But the club was also a place where Titus Taggart threw parties with prostitutes.A Taggart party “can best be described as a mobile strip club,” Bruen told the hearing board. Some were held at the motorcycle club.

At the November party, Taggart walked around making change for the men in attendance so they could tip the dancers.
Bruen described how Taggart’s parties operated:

Taggart would find a venue and print tickets and fliers. He usually promoted the parties around a sporting event. At the Nov. 12 party, the Manny Pacquiao-Juan Manuel Marquez fight was being screened.

Partygoers would pay for a ticket to enter.



Taggart paid $150 to the motorcycle club for use of the hall. He kept the money raised by selling tickets. The club kept whatever it made selling alcohol. And the dancers and prostitutes kept the money they collected.

The board also heard how Taggart crossed the border with women.

The informant who tipped troopers off to the Nov. 12 party told investigators that Taggart was bringing young women from Canada into Western New York for parties.

So troopers placed a GPS device on Taggart’s personal car, said Capt. Kevin M. Reilly of the Internal Affairs Bureau at the disciplinary hearing. State Police worked with U.S. Immigration and Customs Enforcement to track his border crossings.

State Police detected Taggart crossing the border in January and asked U.S. border officials to conduct a more thorough inspection. His car was searched. He was interviewed, and so was the woman who accompanied him, a woman flagged as a possible money smuggler and prostitute.

Both were separately released hours later.

But federal officials downloaded all the data from Taggart’s phone, including some 2,000 pages of text messages. And some were between Taggart and Franklin, Reilly said.

Some texts dealt with details of the party at the motorcycle club.

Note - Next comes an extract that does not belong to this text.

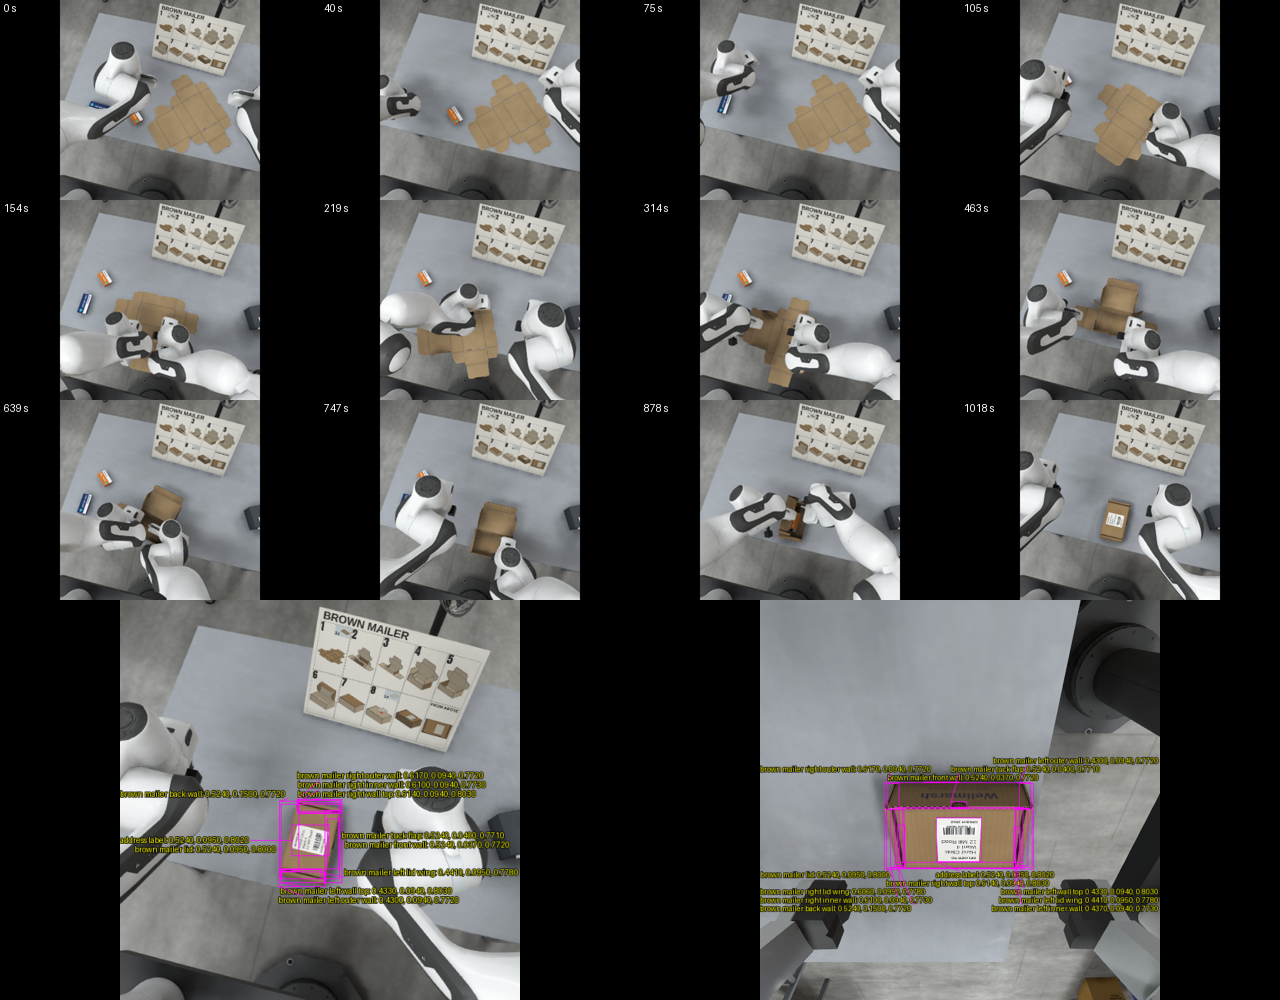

“Also pretty obvious from the texts, he was kind of a friend of Trooper Taggart,” Reilly said of Franklin. “I believe he had knowledge of what was going on at the parties.”One of the tragedies of the scandal is that Franklin was considered a role model in the community. The 1988 City Honors graduate earned a band scholarship to Mount Union College in Ohio, where he played percussion instruments and football. He transferred to Buffalo State College, but left before graduating in order to attend the New York State Police Academy.

As a trooper, he pointed out at the hearing, he won the award for making the most DWI arrests on the Thruway in 2011.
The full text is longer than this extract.